Use 95% long caption>90% long caption>80% long caption.

Therefore, the synthetic long caption is very helpful to the final result of the model. However, if 95% synthetic long caption is used, it will also be overfitted to the long caption. If the conventional short caption is used, the effect will be much worse. In order to solve this problem, openai uses GPT4 to upsample user captions, which are short captions input by users. After entering GPT4, they become long captions. After optimization, the effect is indeed better.

2.dalle3

For the implementation of dalle3, 1.dalle3 uses 95% synthetic long caption and 5% original caption mixed training, which is one of the keys. 2.dalle3 should be a larger version of T5xxl + vae encoder + diffusion latent + lcm decoder model. The currently generated image resolution is 1024×1024 or above, which should be similar to sdxl. It adopts a progressive training strategy, 256->512->1024, and uses a multi-scale training strategy to enable the model to output images of various aspect ratios, lcm The decoder is currently open source. It mainly improves the details of images, especially text and faces, in order to solve the image distortion caused by VAE. Mainly to replace vae decoder, which can be used together with sd’s vae encoder.

import torch
from diffusers import StableDiffusionPipeline
from consistencydecoder import ConsistencyDecoder, save_image, load_image

# encode with stable diffusion vae
pipe = StableDiffusionPipeline.from_pretrained(
    "runwayml/stable-diffusion-v1-5", torch_dtype=torch.float16, device="cuda:0"
)
pipe.vae.cuda()
decoder_consistency = ConsistencyDecoder(device="cuda:0") # Model size: 2.49 GB

image = load_image("assets/gt1.png", size=(256, 256), center_crop=True)
latent = pipe.vae.encode(image.half().cuda()).latent_dist.mean

# decode with gan
sample_gan = pipe.vae.decode(latent).sample.detach()
save_image(sample_gan, "gan.png")

# decode with vae
sample_consistency = decoder_consistency(latent)
save_image(sample_consistency, "con.png")

3. Evaluation

Evaluation is still worth learning from. From the previous sd_eval, how to evaluate image generation has always been a point worth studying. The evaluation scores of dalle3 are divided into automatic evaluation and manual evaluation.
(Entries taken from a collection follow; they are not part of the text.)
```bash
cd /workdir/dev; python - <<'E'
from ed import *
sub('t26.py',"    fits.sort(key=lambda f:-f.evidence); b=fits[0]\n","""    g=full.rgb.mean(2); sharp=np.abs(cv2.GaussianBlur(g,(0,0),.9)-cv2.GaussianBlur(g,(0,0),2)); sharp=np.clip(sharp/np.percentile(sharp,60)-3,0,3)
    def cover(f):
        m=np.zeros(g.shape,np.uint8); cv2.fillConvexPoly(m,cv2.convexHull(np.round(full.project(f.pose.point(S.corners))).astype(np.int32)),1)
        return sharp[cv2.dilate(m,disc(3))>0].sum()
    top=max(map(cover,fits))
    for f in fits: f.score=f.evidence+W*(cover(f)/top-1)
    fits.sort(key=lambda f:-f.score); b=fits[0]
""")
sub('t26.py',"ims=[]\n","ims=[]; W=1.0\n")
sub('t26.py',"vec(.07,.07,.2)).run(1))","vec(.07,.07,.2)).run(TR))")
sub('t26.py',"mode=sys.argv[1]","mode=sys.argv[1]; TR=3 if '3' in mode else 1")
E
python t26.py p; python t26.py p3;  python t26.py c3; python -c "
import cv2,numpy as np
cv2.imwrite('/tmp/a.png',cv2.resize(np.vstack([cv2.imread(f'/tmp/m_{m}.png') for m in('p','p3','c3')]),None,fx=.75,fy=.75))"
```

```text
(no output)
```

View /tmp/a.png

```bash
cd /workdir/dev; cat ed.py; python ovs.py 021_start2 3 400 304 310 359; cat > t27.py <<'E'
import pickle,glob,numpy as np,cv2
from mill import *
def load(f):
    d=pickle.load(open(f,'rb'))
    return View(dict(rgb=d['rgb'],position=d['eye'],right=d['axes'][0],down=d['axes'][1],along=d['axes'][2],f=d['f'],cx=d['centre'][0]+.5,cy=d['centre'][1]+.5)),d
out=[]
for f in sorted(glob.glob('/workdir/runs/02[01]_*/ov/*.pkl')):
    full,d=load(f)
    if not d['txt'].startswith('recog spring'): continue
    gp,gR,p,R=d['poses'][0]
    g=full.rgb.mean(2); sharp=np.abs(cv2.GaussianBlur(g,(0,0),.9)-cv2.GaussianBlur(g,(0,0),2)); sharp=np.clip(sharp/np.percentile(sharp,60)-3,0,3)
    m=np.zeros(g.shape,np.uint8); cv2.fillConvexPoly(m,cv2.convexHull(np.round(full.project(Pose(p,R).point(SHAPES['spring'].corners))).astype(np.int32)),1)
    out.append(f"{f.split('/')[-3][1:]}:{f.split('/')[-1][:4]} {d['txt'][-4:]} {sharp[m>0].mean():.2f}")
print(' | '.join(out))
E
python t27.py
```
There are 3 indicators for automatic evaluation, 1. CLIP score, the evaluation data set is 4096 captions selected from COCO2014, 2. Using GPT4V, the evaluation data set is DrawBench proposed in imagen, including a total of 200 different types of prompts. , send the generated image and corresponding text to GPT4V, and let the model determine whether the image and text are consistent. If they are consistent, they are correct. 3. Use T2I-CompBench, including 6000 combination types of text prompts, and choose color binding/shape binding/texture binding evaluation, and pass the BLIP-VQA model score. All three aspects are difficult, and sdxl cannot handle it.

These three indicators may not reflect many image quality issues. Intuitively, the images generated by xl are better than those of dalle2.

The second part is manual evaluation: 1. Given two pictures, determine which one is more consistent with the text, 2. Style, without giving text, determine which of the two pictures you like more, 3. Coherence, choose from the two pictures to include More images of real objects.

4. Question

1. Spatial positional relationship; 2. Text generation ability; 3. In the synthesized caption, the important details in the image will be imagined, and the wrong type of plant may be drawn.